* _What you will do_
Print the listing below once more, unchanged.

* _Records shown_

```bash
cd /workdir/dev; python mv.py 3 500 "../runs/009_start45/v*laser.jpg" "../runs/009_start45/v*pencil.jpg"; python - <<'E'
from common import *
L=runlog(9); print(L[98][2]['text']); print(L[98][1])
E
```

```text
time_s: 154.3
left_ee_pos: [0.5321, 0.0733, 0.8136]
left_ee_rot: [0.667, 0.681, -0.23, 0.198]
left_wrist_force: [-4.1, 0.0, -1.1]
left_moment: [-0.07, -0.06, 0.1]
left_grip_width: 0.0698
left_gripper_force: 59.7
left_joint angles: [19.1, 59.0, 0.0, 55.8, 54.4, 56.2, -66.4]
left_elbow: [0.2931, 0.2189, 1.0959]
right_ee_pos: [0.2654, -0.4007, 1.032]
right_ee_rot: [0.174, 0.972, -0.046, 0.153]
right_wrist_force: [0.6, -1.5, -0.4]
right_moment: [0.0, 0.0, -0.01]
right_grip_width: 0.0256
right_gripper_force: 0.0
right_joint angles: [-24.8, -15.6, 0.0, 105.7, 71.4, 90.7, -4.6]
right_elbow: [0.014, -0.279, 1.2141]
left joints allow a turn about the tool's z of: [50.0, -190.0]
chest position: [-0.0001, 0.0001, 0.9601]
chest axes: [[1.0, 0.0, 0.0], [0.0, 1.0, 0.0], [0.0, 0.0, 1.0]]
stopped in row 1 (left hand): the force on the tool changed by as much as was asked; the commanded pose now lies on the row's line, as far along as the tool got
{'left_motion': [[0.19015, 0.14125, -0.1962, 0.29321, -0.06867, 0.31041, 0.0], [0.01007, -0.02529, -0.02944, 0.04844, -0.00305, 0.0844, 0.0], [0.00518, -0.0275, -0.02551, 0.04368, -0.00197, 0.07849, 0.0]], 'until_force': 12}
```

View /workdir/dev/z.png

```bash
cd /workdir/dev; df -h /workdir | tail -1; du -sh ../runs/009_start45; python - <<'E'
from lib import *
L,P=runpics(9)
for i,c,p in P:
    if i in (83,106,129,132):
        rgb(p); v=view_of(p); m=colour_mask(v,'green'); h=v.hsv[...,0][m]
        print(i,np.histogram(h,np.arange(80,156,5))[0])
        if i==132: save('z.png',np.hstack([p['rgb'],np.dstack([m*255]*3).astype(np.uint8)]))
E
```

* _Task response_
```bash
cd /workdir/dev; python mv.py 3 500 "../runs/009_start45/v*laser.jpg" "../runs/009_start45/v*pencil.jpg"; python - <<'E'
from common import *
L=runlog(9); print(L[98][2]['text']); print(L[98][1])
E
```

```text
time_s: 154.3
left_ee_pos: [0.5321, 0.0733, 0.8136]
left_ee_rot: [0.667, 0.681, -0.23, 0.198]
left_wrist_force: [-4.1, 0.0, -1.1]
left_moment: [-0.07, -0.06, 0.1]
left_grip_width: 0.0698
left_gripper_force: 59.7
left_joint angles: [19.1, 59.0, 0.0, 55.8, 54.4, 56.2, -66.4]
left_elbow: [0.2931, 0.2189, 1.0959]
right_ee_pos: [0.2654, -0.4007, 1.032]
right_ee_rot: [0.174, 0.972, -0.046, 0.153]
right_wrist_force: [0.6, -1.5, -0.4]
right_moment: [0.0, 0.0, -0.01]
right_grip_width: 0.0256
right_gripper_force: 0.0
right_joint angles: [-24.8, -15.6, 0.0, 105.7, 71.4, 90.7, -4.6]
right_elbow: [0.014, -0.279, 1.2141]
left joints allow a turn about the tool's z of: [50.0, -190.0]
chest position: [-0.0001, 0.0001, 0.9601]
chest axes: [[1.0, 0.0, 0.0], [0.0, 1.0, 0.0], [0.0, 0.0, 1.0]]
stopped in row 1 (left hand): the force on the tool changed by as much as was asked; the commanded pose now lies on the row's line, as far along as the tool got
{'left_motion': [[0.19015, 0.14125, -0.1962, 0.29321, -0.06867, 0.31041, 0.0], [0.01007, -0.02529, -0.02944, 0.04844, -0.00305, 0.0844, 0.0], [0.00518, -0.0275, -0.02551, 0.04368, -0.00197, 0.07849, 0.0]], 'until_force': 12}
```

View /workdir/dev/z.png

```bash
cd /workdir/dev; df -h /workdir | tail -1; du -sh ../runs/009_start45; python - <<'E'
from lib import *
L,P=runpics(9)
for i,c,p in P:
    if i in (83,106,129,132):
        rgb(p); v=view_of(p); m=colour_mask(v,'green'); h=v.hsv[...,0][m]
        print(i,np.histogram(h,np.arange(80,156,5))[0])
        if i==132: save('z.png',np.hstack([p['rgb'],np.dstack([m*255]*3).astype(np.uint8)]))
E
```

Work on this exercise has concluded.